The combined incursions seem like they were changed. The inital one, right after the introduction was in a seemingly random PAR sector I didn't have anything in. Every single one in the course of the actual crisis (after the slog of Xenon-only ones) followed the same pattern. They'd spawn in systems that I might have ships in, but never in a system that I had any actual stake or stations in. I don't know if this is on purpose (to avoid fights near large stations). The first one was deep in the Boron core sectors, which meant scrambling through Sanctuary of Darkness and the other ones. I had another in one of the Windfall sectors which I'd cleared out of VIG, so there was basically nothing in the sector at all. The last one was in Asteroid Belt, which again, I don't have anything in.

2d. Balancing

Having played the crisis a second time, I really get the feeling it's balanced to be a single, player-piloted, ship adventure (from the need of the player to be personally involved every step of the way, to the scale of incursions). Which is... fine, I guess, but it's not really what the feature purports to be and a letdown as far as late game content goes. You could complete the crisis just as well after capturing or buying your first few destroyers, a few hours into a new game.

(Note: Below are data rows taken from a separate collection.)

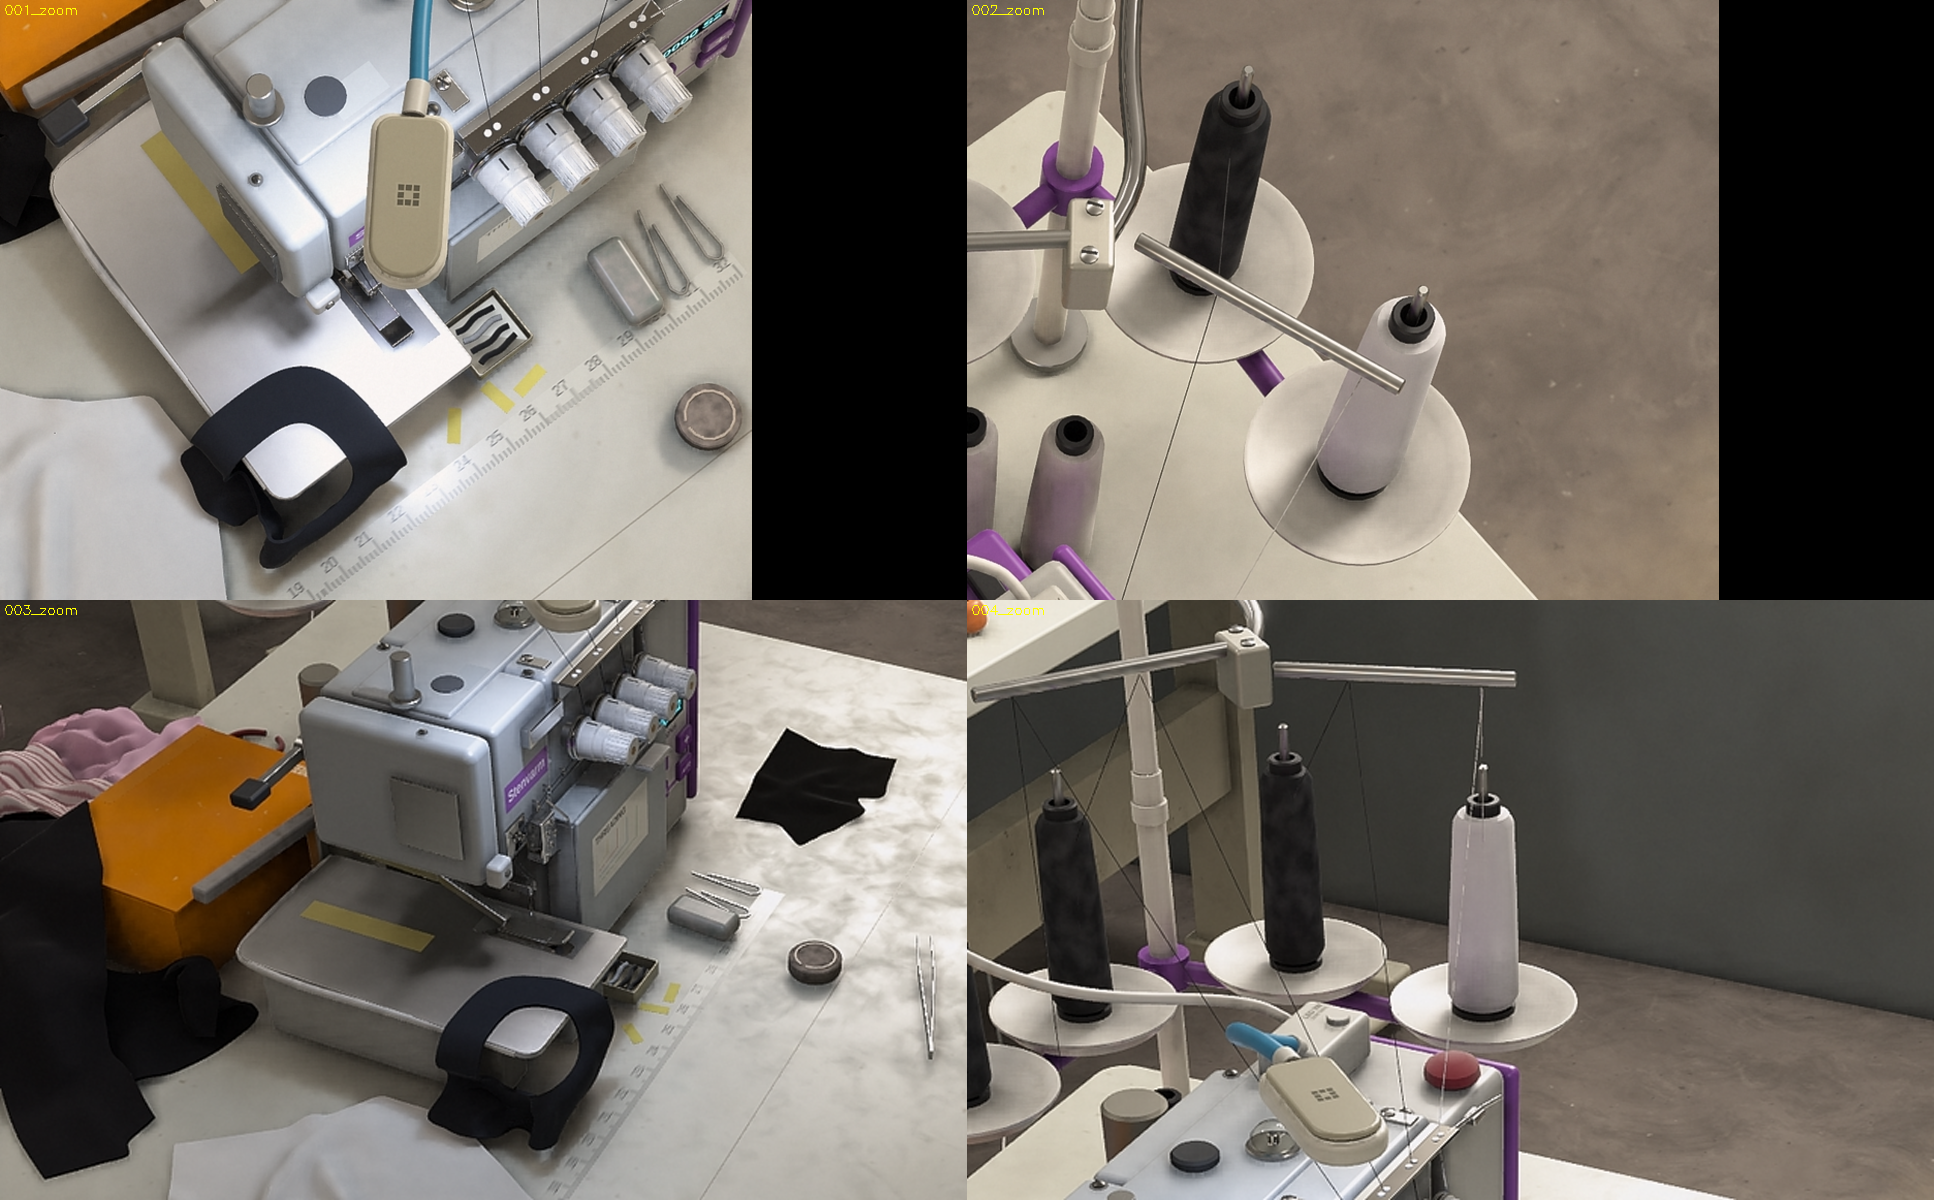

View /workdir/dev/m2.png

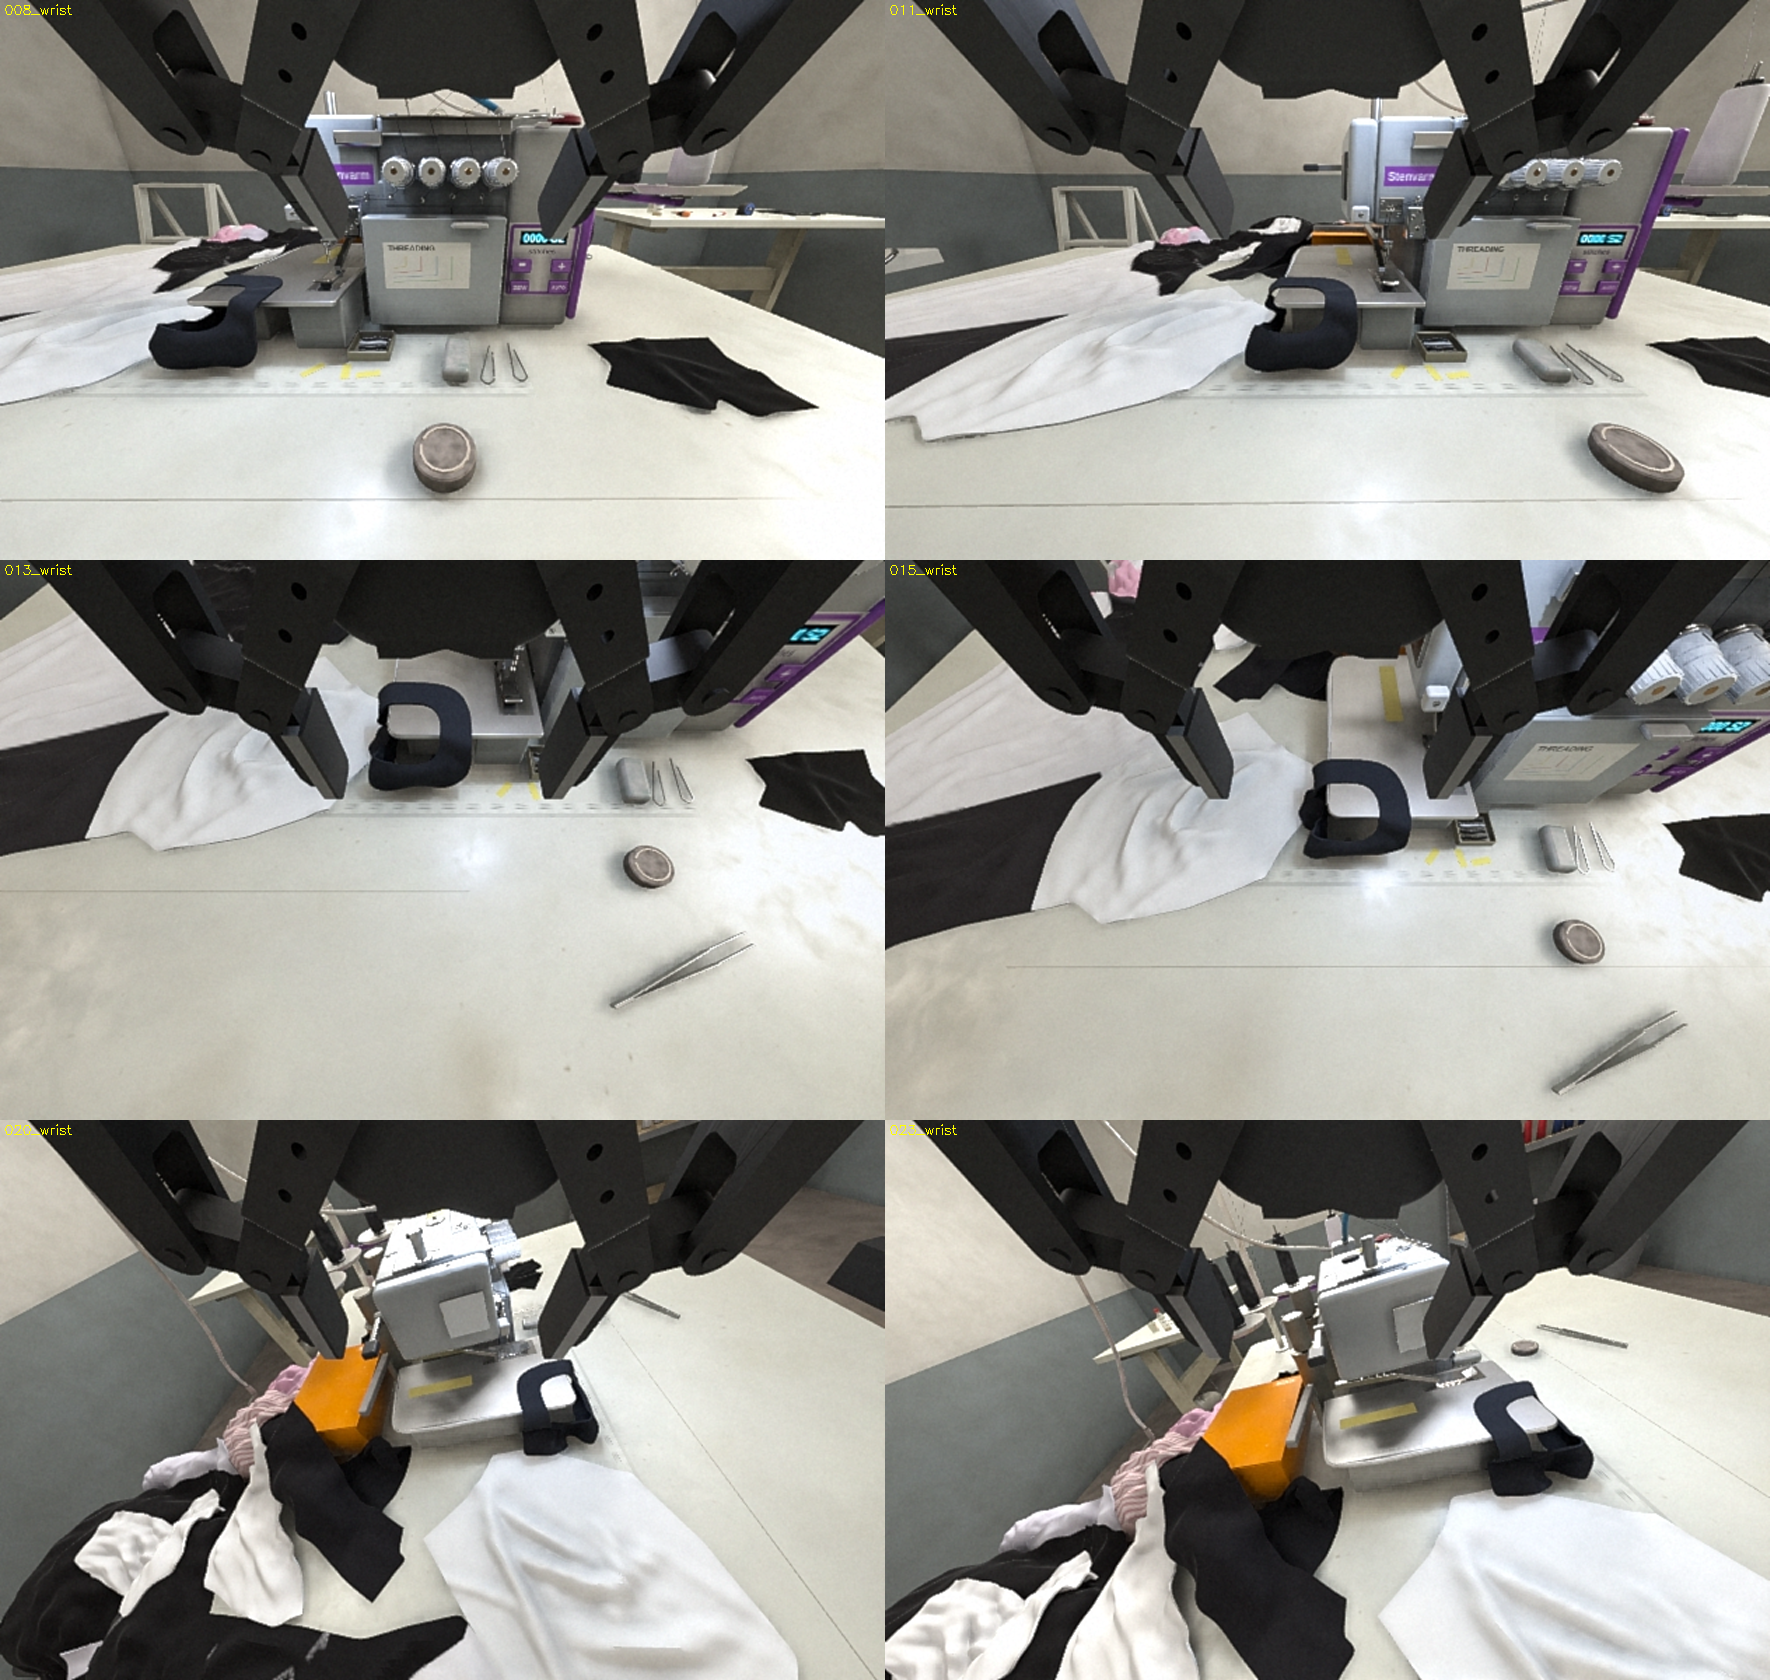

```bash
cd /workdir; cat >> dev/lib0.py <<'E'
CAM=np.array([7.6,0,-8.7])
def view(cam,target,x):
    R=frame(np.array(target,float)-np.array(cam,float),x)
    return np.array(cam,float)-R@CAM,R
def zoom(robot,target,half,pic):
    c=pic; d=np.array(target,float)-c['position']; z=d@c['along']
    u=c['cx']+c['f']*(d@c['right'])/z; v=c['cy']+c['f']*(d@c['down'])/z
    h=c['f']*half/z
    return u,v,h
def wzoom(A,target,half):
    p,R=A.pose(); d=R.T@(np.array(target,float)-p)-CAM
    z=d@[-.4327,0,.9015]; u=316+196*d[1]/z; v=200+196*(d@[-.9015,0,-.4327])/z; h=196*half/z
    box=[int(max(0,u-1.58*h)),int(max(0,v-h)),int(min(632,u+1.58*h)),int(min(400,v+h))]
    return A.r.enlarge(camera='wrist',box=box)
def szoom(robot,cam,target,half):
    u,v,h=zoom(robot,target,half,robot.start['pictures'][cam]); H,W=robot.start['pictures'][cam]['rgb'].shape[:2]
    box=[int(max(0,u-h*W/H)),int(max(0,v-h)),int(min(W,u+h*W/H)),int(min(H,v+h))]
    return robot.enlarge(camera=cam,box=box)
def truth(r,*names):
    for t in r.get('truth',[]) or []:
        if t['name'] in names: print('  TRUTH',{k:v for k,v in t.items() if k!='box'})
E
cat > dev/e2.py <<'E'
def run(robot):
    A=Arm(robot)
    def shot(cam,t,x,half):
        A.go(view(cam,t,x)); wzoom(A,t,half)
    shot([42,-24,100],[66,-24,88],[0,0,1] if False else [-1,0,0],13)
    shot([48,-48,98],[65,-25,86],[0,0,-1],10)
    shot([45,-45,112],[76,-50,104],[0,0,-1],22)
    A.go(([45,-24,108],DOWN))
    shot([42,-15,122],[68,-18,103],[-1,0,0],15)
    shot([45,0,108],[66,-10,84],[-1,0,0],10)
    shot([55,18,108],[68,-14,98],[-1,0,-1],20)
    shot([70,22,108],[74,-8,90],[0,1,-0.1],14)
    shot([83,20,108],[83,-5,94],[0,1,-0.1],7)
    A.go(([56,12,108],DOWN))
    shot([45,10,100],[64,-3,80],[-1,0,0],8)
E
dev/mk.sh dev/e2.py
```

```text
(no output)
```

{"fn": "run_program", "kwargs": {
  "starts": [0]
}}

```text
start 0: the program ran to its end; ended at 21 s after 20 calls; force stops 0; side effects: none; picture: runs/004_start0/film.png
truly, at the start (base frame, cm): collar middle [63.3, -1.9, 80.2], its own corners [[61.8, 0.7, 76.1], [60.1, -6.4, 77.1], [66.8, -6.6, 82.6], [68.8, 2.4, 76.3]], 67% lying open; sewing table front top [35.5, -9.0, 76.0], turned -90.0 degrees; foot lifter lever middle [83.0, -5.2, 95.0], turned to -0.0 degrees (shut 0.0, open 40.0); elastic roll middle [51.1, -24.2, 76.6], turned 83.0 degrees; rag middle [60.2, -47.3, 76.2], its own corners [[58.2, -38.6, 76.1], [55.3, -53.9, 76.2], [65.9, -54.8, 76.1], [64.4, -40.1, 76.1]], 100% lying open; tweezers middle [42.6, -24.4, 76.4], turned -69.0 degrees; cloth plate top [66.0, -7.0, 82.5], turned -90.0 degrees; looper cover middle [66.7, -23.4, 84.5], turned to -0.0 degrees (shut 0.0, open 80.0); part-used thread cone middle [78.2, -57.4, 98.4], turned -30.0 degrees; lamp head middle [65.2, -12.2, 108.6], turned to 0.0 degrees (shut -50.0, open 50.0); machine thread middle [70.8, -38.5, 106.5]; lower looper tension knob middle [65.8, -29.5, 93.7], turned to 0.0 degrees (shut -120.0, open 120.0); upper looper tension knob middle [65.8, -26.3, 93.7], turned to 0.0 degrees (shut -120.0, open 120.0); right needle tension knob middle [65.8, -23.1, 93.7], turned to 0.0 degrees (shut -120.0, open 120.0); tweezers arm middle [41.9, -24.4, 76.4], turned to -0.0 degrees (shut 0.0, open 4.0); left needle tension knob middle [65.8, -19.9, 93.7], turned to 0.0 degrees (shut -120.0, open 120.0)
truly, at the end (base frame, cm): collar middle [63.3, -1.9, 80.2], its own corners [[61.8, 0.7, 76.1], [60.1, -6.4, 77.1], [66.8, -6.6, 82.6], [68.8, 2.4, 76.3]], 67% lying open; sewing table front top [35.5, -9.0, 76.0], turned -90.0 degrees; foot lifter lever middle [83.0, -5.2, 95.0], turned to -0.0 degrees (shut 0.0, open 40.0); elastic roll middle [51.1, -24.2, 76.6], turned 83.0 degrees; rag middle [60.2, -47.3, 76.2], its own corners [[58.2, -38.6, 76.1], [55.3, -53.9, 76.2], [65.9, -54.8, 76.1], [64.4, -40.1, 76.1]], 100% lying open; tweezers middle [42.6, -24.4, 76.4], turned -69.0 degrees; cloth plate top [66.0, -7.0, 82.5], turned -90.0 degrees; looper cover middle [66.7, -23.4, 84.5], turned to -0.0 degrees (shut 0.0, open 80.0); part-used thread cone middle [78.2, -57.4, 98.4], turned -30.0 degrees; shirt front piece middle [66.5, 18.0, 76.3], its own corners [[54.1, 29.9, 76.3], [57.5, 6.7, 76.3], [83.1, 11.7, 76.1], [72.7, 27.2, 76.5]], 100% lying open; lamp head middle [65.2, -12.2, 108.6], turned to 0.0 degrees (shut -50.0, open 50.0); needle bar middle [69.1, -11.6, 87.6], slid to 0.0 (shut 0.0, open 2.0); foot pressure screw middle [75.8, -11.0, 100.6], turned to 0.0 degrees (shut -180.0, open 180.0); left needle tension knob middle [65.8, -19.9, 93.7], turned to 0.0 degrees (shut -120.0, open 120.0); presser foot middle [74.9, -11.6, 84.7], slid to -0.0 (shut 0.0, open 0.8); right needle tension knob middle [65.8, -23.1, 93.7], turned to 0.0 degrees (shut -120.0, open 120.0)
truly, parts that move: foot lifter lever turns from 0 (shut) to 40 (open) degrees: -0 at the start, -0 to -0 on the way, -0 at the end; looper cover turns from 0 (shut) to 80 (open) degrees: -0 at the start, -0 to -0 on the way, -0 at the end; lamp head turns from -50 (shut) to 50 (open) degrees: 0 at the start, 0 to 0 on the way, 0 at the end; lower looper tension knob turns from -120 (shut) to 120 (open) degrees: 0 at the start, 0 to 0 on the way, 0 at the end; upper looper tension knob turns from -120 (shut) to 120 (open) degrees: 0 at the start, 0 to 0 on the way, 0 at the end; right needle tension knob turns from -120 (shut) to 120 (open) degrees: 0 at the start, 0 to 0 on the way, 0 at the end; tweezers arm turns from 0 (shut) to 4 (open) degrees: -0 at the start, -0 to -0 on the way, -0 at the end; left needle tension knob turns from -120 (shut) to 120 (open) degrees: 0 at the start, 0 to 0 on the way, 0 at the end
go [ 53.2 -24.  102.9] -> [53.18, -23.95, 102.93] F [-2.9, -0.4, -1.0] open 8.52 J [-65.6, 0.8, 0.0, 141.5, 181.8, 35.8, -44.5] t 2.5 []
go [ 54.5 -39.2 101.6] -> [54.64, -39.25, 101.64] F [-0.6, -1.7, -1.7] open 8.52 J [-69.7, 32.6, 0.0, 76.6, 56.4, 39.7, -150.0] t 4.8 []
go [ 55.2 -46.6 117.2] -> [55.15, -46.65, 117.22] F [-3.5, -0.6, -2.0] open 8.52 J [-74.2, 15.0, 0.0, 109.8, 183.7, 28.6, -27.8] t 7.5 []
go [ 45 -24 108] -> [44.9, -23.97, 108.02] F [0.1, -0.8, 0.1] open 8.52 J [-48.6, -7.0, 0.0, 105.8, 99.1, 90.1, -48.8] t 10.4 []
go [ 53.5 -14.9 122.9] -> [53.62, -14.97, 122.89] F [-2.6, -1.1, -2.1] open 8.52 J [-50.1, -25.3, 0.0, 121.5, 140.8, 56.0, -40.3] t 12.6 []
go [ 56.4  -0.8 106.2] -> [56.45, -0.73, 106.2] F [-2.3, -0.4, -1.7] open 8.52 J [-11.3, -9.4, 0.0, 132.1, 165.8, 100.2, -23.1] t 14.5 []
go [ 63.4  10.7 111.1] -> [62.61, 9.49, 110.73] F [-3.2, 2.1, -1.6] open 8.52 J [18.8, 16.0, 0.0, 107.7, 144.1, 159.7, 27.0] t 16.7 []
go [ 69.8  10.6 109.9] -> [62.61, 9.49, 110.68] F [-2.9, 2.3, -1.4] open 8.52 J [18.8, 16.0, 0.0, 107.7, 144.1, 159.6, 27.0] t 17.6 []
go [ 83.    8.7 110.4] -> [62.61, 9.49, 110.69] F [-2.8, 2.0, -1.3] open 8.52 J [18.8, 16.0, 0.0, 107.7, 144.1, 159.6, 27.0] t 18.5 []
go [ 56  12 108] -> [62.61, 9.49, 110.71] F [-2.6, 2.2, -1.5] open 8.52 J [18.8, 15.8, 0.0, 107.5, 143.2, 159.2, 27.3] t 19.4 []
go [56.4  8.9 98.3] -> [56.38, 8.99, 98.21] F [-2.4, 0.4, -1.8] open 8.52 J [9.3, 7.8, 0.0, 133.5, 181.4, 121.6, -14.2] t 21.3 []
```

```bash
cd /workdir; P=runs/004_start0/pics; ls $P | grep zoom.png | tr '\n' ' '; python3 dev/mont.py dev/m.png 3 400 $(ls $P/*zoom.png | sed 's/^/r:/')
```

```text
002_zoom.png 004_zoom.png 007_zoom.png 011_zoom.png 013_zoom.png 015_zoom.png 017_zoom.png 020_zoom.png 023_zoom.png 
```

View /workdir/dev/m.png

The initial Xenon-only spawns are not a threat in any sense of the word whatsoever, and they're all exactly the same. It'd honestly be an improvement to remove them, or perhaps limit them to one or two events.

The combined incursions are a little more interesting, but again, hardly a threat to any of the established factions, much less a player with significant infrastructure.

The only 'challenge' as far as the crisis goes, is magically knowing to have your assets in the right place. For the initial Xenon spawns, just parking some destroyers in every sector you have stations in largely solves that issue (though actually finding them might be another as previously mentioned). For the combined incursions, it's basically a scramble to move all your ships out of the sector and blacklist it (which is a major pain as it doesn't apply to current orders, so you'll still have suicidal traders/miners trickling in) and then get the nearest destoyer(s) there.

Throughout the experience, I never lost a single capital ship to the incursions, with the only losses being civilian ships that I struggled to tell to keep out of sectors. It's more of a fight with game mechanics than an actual enemy in that sense, which is not ideal.

Overall feedback on B6:

I can only refer back to my original feedback and suggestions for improvement. Please listen to the feedback from people in this thread and go back to the drawing board on the crisis. I don't think more development time sunk into what you have right now is going to address any of the fundamental problems with it. Don't rush an implementation in 7.0, and don't let the potential for a true late game challenge which actually leverages core X game elements succumb to a sunk cost fallacy.